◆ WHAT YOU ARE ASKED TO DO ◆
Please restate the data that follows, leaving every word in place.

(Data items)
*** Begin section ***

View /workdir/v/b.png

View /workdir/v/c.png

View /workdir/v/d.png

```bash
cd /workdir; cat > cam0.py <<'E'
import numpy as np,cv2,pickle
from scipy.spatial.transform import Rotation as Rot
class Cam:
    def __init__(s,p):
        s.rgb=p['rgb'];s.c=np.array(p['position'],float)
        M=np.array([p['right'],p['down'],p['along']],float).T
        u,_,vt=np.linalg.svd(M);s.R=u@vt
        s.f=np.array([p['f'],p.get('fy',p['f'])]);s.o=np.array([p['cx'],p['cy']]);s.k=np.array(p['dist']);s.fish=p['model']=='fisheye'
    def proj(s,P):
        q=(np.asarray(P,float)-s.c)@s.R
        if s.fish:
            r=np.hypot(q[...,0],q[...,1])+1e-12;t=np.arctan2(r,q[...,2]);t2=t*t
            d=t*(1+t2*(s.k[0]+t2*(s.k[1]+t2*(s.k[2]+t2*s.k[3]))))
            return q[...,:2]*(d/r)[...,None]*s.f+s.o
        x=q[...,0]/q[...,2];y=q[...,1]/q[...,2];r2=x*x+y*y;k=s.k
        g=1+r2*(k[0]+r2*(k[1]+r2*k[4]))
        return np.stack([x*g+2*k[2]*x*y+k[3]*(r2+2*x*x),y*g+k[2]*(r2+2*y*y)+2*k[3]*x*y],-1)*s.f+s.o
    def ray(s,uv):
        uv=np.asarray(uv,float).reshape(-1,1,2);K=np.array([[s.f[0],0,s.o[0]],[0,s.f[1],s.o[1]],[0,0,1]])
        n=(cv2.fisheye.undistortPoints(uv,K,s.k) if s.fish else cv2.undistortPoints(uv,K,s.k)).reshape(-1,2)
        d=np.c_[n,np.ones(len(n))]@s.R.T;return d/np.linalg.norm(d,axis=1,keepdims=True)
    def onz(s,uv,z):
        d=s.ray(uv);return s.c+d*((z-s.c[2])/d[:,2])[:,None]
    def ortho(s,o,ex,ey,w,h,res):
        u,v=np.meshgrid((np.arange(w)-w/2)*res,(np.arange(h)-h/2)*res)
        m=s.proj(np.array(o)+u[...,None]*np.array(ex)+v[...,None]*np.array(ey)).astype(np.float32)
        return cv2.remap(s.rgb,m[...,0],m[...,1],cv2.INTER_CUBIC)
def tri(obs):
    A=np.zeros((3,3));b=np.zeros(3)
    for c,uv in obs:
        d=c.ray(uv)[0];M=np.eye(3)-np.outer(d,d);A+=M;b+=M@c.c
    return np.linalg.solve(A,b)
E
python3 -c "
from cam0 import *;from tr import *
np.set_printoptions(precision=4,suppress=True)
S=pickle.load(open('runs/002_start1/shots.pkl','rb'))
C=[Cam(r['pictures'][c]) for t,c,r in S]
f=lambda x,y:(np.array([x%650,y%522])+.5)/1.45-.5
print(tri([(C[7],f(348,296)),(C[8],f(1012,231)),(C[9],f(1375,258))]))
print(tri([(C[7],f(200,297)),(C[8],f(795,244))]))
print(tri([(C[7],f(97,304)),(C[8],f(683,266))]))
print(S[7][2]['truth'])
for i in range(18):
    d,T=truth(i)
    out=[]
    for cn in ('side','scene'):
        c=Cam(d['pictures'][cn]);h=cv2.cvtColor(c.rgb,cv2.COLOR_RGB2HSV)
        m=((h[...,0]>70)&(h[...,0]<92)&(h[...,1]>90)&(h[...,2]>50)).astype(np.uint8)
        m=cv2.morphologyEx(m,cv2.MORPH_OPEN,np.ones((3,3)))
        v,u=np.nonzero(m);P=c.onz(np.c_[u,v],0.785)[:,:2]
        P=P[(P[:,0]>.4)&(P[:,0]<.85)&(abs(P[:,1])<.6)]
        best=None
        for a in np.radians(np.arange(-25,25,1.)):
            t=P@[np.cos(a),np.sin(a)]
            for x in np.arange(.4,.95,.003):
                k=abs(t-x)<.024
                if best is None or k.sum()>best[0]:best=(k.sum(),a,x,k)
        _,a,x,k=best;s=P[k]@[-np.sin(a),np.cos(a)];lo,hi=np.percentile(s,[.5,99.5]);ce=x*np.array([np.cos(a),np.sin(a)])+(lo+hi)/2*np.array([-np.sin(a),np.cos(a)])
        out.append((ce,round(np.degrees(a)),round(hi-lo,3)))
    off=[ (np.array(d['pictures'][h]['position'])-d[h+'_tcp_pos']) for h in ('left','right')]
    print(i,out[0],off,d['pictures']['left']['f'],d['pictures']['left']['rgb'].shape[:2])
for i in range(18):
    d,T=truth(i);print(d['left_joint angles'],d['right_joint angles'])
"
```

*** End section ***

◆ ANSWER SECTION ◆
View /workdir/v/b.png

View /workdir/v/c.png

View /workdir/v/d.png

```bash
cd /workdir; cat > cam0.py <<'E'
import numpy as np,cv2,pickle
from scipy.spatial.transform import Rotation as Rot
class Cam:
    def __init__(s,p):
        s.rgb=p['rgb'];s.c=np.array(p['position'],float)
        M=np.array([p['right'],p['down'],p['along']],float).T
        u,_,vt=np.linalg.svd(M);s.R=u@vt
        s.f=np.array([p['f'],p.get('fy',p['f'])]);s.o=np.array([p['cx'],p['cy']]);s.k=np.array(p['dist']);s.fish=p['model']=='fisheye'
    def proj(s,P):
        q=(np.asarray(P,float)-s.c)@s.R
        if s.fish:
            r=np.hypot(q[...,0],q[...,1])+1e-12;t=np.arctan2(r,q[...,2]);t2=t*t
            d=t*(1+t2*(s.k[0]+t2*(s.k[1]+t2*(s.k[2]+t2*s.k[3]))))
            return q[...,:2]*(d/r)[...,None]*s.f+s.o
        x=q[...,0]/q[...,2];y=q[...,1]/q[...,2];r2=x*x+y*y;k=s.k
        g=1+r2*(k[0]+r2*(k[1]+r2*k[4]))
        return np.stack([x*g+2*k[2]*x*y+k[3]*(r2+2*x*x),y*g+k[2]*(r2+2*y*y)+2*k[3]*x*y],-1)*s.f+s.o
    def ray(s,uv):
        uv=np.asarray(uv,float).reshape(-1,1,2);K=np.array([[s.f[0],0,s.o[0]],[0,s.f[1],s.o[1]],[0,0,1]])
        n=(cv2.fisheye.undistortPoints(uv,K,s.k) if s.fish else cv2.undistortPoints(uv,K,s.k)).reshape(-1,2)
        d=np.c_[n,np.ones(len(n))]@s.R.T;return d/np.linalg.norm(d,axis=1,keepdims=True)
    def onz(s,uv,z):
        d=s.ray(uv);return s.c+d*((z-s.c[2])/d[:,2])[:,None]
    def ortho(s,o,ex,ey,w,h,res):
        u,v=np.meshgrid((np.arange(w)-w/2)*res,(np.arange(h)-h/2)*res)
        m=s.proj(np.array(o)+u[...,None]*np.array(ex)+v[...,None]*np.array(ey)).astype(np.float32)
        return cv2.remap(s.rgb,m[...,0],m[...,1],cv2.INTER_CUBIC)
def tri(obs):
    A=np.zeros((3,3));b=np.zeros(3)
    for c,uv in obs:
        d=c.ray(uv)[0];M=np.eye(3)-np.outer(d,d);A+=M;b+=M@c.c
    return np.linalg.solve(A,b)
E
python3 -c "
from cam0 import *;from tr import *
np.set_printoptions(precision=4,suppress=True)
S=pickle.load(open('runs/002_start1/shots.pkl','rb'))
C=[Cam(r['pictures'][c]) for t,c,r in S]
f=lambda x,y:(np.array([x%650,y%522])+.5)/1.45-.5
print(tri([(C[7],f(348,296)),(C[8],f(1012,231)),(C[9],f(1375,258))]))
print(tri([(C[7],f(200,297)),(C[8],f(795,244))]))
print(tri([(C[7],f(97,304)),(C[8],f(683,266))]))
print(S[7][2]['truth'])
for i in range(18):
    d,T=truth(i)
    out=[]
    for cn in ('side','scene'):
        c=Cam(d['pictures'][cn]);h=cv2.cvtColor(c.rgb,cv2.COLOR_RGB2HSV)
        m=((h[...,0]>70)&(h[...,0]<92)&(h[...,1]>90)&(h[...,2]>50)).astype(np.uint8)
        m=cv2.morphologyEx(m,cv2.MORPH_OPEN,np.ones((3,3)))
        v,u=np.nonzero(m);P=c.onz(np.c_[u,v],0.785)[:,:2]
        P=P[(P[:,0]>.4)&(P[:,0]<.85)&(abs(P[:,1])<.6)]
        best=None
        for a in np.radians(np.arange(-25,25,1.)):
            t=P@[np.cos(a),np.sin(a)]
            for x in np.arange(.4,.95,.003):
                k=abs(t-x)<.024
                if best is None or k.sum()>best[0]:best=(k.sum(),a,x,k)
        _,a,x,k=best;s=P[k]@[-np.sin(a),np.cos(a)];lo,hi=np.percentile(s,[.5,99.5]);ce=x*np.array([np.cos(a),np.sin(a)])+(lo+hi)/2*np.array([-np.sin(a),np.cos(a)])
        out.append((ce,round(np.degrees(a)),round(hi-lo,3)))
    off=[ (np.array(d['pictures'][h]['position'])-d[h+'_tcp_pos']) for h in ('left','right')]
    print(i,out[0],off,d['pictures']['left']['f'],d['pictures']['left']['rgb'].shape[:2])
for i in range(18):
    d,T=truth(i);print(d['left_joint angles'],d['right_joint angles'])
"
```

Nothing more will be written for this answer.